La situación es aún más problemática cuando ex cónyuges utilizan la pensión alimenticia para mantener un nivel de vida que no pueden sostener por sí mismos. En lugar de promover la autosuficiencia, algunos ex cónyuges demandan pensiones desproporcionadas que afectan la estabilidad emocional, financiera y familiar del “obligado”. En lugar de ajustar su realidad a sus posibilidades, pretenden, a través de la ley, obligar al otro a sostenerlas, bajo amenaza de ser desprestigiado públicamente por no hacerlo. Este abuso no solo pone en riesgo el sustento del núcleo familiar, sino que también genera tensiones y resentimientos entre padres e hijos, al distorsionar la percepción del esfuerzo y compromiso de uno de los progenitores. Es común que el padre o madre obligado sea percibido como el “villano” de la historia, mientras el otro evade sus propias responsabilidades económicas mediante el victimismo y el ataque social.

Además, algunos demandantes utilizan la pensión alimenticia como un medio de represalia emocional o económica tras una separación, desviándose completamente del propósito original de la ley. Este abuso deslegitima el sistema, sobrecarga los tribunales y desatiende los casos genuinamente urgentes.

El abuso de la pensión alimenticia tiene consecuencias graves.
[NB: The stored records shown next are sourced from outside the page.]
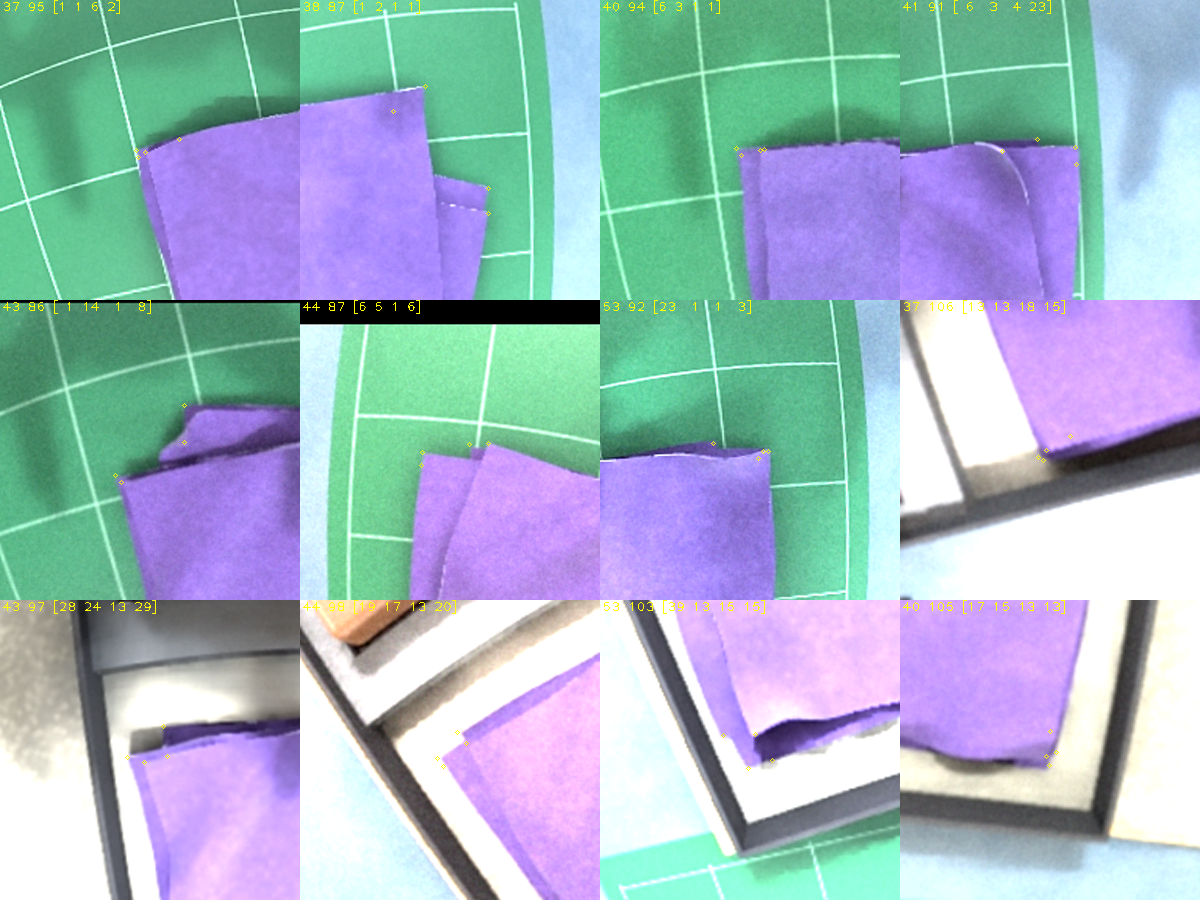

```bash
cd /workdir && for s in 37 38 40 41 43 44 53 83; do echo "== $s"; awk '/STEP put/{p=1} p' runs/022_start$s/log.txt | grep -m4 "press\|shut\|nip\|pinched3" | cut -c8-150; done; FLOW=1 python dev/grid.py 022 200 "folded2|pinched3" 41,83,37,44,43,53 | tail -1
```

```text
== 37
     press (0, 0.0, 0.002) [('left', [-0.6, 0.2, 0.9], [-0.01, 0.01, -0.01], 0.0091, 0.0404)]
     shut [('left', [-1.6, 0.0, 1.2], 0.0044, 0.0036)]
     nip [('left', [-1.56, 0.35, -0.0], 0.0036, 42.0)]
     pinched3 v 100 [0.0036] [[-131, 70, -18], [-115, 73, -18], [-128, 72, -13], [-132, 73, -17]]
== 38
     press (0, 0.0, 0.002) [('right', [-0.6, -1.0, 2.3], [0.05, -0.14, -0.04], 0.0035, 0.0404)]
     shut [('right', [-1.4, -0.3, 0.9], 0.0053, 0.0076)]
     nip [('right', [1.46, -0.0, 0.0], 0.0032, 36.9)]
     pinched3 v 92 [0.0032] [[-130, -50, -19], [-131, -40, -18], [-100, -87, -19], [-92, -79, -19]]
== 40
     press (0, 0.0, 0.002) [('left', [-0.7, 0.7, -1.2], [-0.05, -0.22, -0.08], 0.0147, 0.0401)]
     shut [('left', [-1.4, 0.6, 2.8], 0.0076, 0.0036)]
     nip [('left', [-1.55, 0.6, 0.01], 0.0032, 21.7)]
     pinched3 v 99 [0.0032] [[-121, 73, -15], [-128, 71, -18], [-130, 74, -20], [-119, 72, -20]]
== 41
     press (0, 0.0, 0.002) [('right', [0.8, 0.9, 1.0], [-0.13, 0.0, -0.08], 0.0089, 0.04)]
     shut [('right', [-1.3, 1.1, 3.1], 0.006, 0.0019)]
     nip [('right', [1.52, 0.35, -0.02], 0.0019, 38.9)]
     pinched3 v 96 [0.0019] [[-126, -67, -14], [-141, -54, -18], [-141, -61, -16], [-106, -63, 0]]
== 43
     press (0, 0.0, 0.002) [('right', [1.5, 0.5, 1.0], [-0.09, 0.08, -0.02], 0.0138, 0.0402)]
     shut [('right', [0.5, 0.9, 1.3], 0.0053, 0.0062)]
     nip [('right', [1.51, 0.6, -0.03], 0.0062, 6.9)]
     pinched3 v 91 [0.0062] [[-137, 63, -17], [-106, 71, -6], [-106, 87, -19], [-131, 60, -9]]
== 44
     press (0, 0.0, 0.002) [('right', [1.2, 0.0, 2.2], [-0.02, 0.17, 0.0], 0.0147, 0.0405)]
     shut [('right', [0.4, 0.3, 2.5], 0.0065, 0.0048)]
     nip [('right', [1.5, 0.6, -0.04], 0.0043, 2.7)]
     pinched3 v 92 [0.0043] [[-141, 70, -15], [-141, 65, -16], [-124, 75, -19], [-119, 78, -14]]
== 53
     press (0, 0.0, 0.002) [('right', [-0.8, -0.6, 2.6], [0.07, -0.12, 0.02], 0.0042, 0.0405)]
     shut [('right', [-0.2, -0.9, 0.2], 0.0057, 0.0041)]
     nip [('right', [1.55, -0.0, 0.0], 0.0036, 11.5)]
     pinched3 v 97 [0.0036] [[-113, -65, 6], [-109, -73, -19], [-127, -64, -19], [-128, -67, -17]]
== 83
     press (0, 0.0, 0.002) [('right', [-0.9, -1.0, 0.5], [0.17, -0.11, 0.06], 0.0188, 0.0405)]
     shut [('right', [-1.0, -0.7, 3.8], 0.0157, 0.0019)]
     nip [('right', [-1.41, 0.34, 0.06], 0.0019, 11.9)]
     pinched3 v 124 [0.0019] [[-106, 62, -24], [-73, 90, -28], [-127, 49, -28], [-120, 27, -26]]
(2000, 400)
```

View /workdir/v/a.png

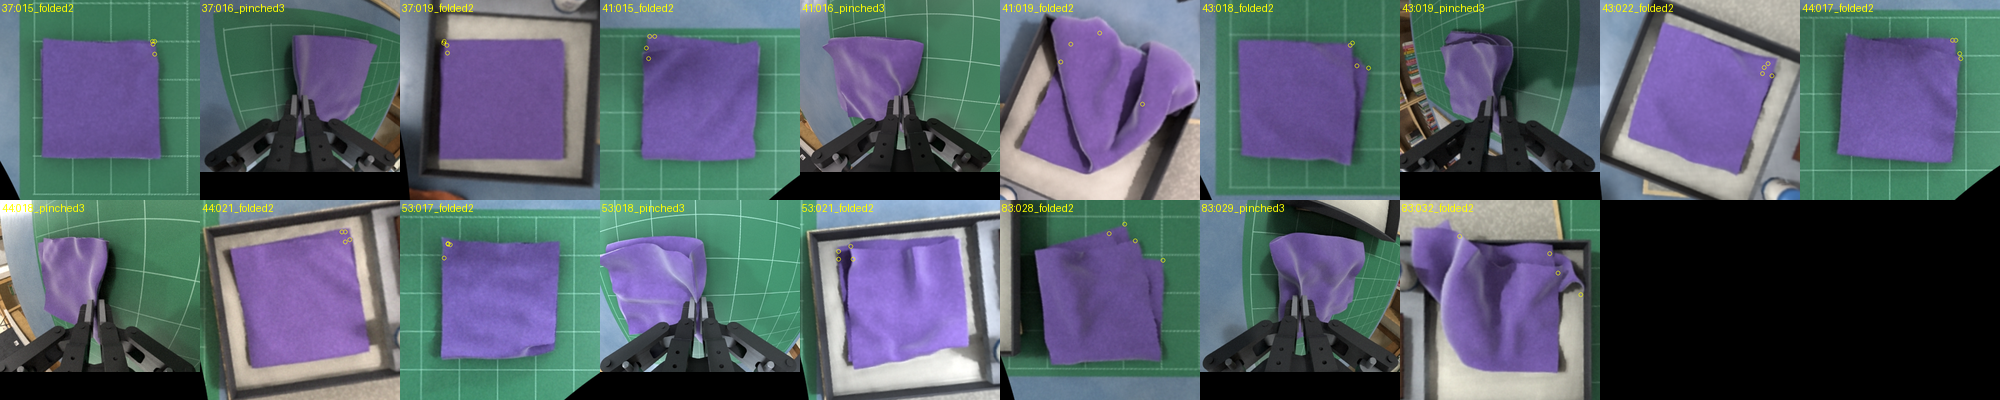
Por un lado, fomenta conflictos familiares, perpetuando dinámicas de rencor entre hijos y padres. Por otro, afecta directamente la calidad de vida del obligado, socavando su estabilidad económica y emocional.

En muchos casos, los conflictos familiares relacionados con la pensión alimenticia son exacerbados por abogados inmorales que, lejos de buscar soluciones justas y equitativas, se aprovechan de la vulnerabilidad emocional de las partes involucradas. Estos “profesionales”, más interesados en prolongar el litigio que en resolverlo, perpetúan el conflicto al fomentar estrategias de ataque y victimismo en lugar de propiciar acuerdos razonables. Así, convenientemente, convierten la tragedia y el dolor de las familias en su fuente de ingresos, dejando de lado el verdadero propósito de la ley: garantizar el bienestar de quienes realmente lo necesitan. Bajo su influencia, el espíritu de equidad y justicia ha quedado relegado.

Para corregir estas distorsiones, es imprescindible reformar el sistema, asegurando que ambos padres asuman sus responsabilidades equitativamente y que la pensión alimenticia se otorgue únicamente en casos de necesidad real. Promover la autosuficiencia de los beneficiarios, sancionar los intentos de abuso y fomentar acuerdos justos son pasos esenciales para devolverle a este instrumento legal su verdadero espíritu: garantizar el bienestar familiar con equidad y justicia.

Increíble, pero en pleno siglo XXI la pensión alimenticia ha pasado de ser un mecanismo de protección para personas vulnerables a una “obligación” sin contraprestación alguna para el obligado. Quizás la de no ser despellejado socialmente…y solo quizás.